Intedicta in materia di servitù
I Romani non ci hanno dato una figura giuridica unitaria della servitù, creata e modellata unitariamente in astratto col ponderare le ragioni per cui questo diritto a contenuto speciale viene riconosciuto solo sui fondi e soltanto a favore di altri fondi, in modo da superare contingenti bisogni personali.
Le servitù nascono anzi dal concreto, col configurarsi di tante figure distinte, di tanti tipi, prima in numero limitato nelle quattro figure primitive, tre del passaggio e una dell’acquedotto che rispondono ad esigenze elementari dei fondi, poi attraverso la spinta dell’edilizia cittadina, e quindi grazie al commercio e agli affari, determinano lo sviluppo della grande Roma, e quindi il moltiplicarsi delle figure.

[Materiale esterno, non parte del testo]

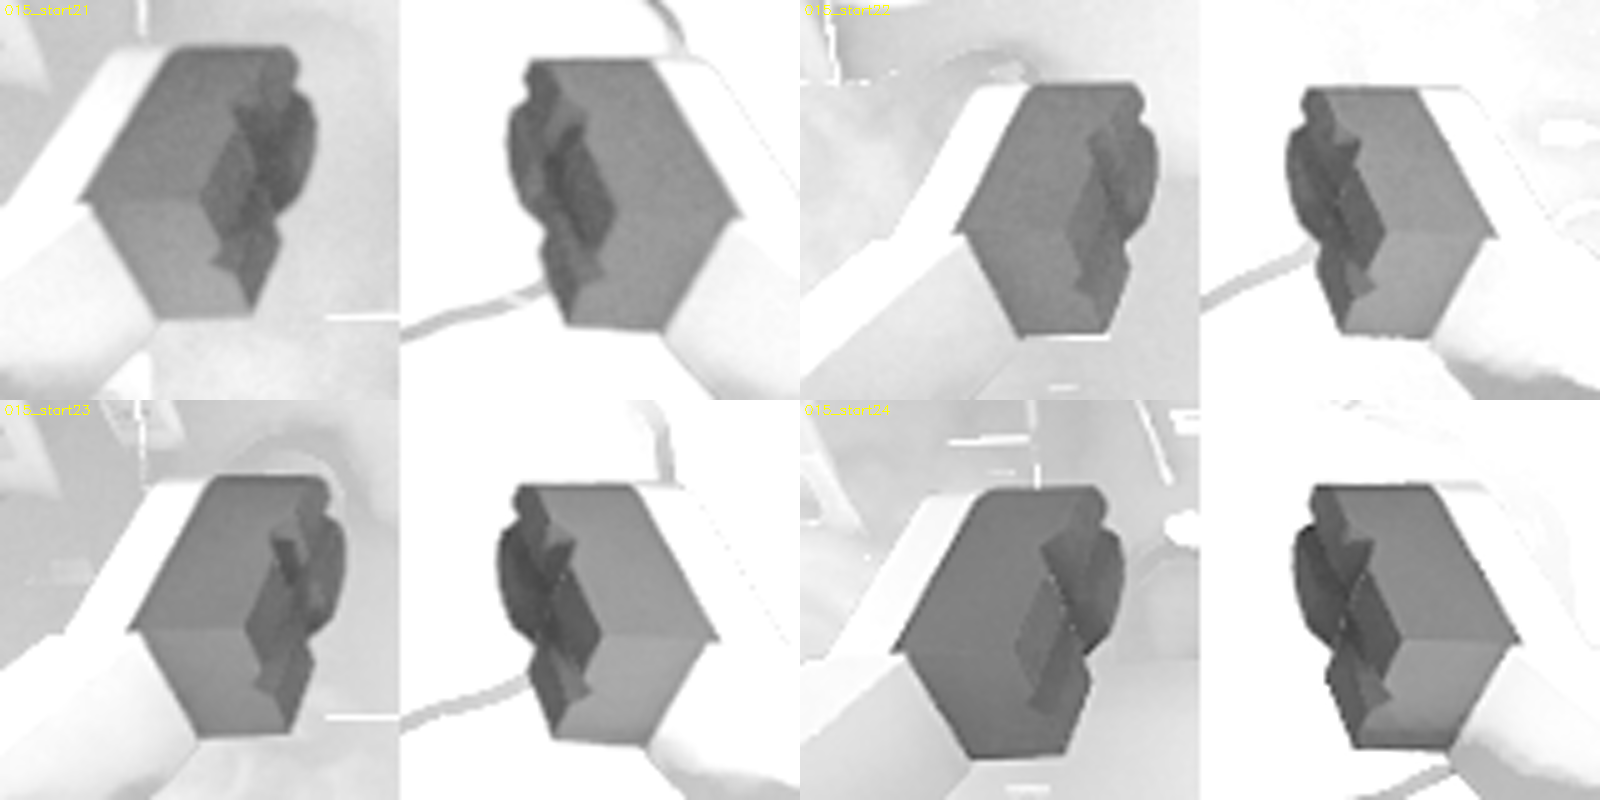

Si affermano, così, gli iura praediorum urbanorum (le servitù urbane), individuate come iura sul fondo altrui, attraverso la determinazione delle reciproche posizioni degli edifici, riconosciute specificamente e singolarmente dai giuristi, che tendono alla formazione di uno schema generale.
Per le quattro figure più antiche (cioè iter, actus, via e aquaeductus) si ha un concetto di diritto immediato e primitivo, per cui la striscia per il passaggio, o il rivus per l’acquedotto, appartiene al proprietario del fondo a cui serve, oltreché al proprietario del fondo attraversato.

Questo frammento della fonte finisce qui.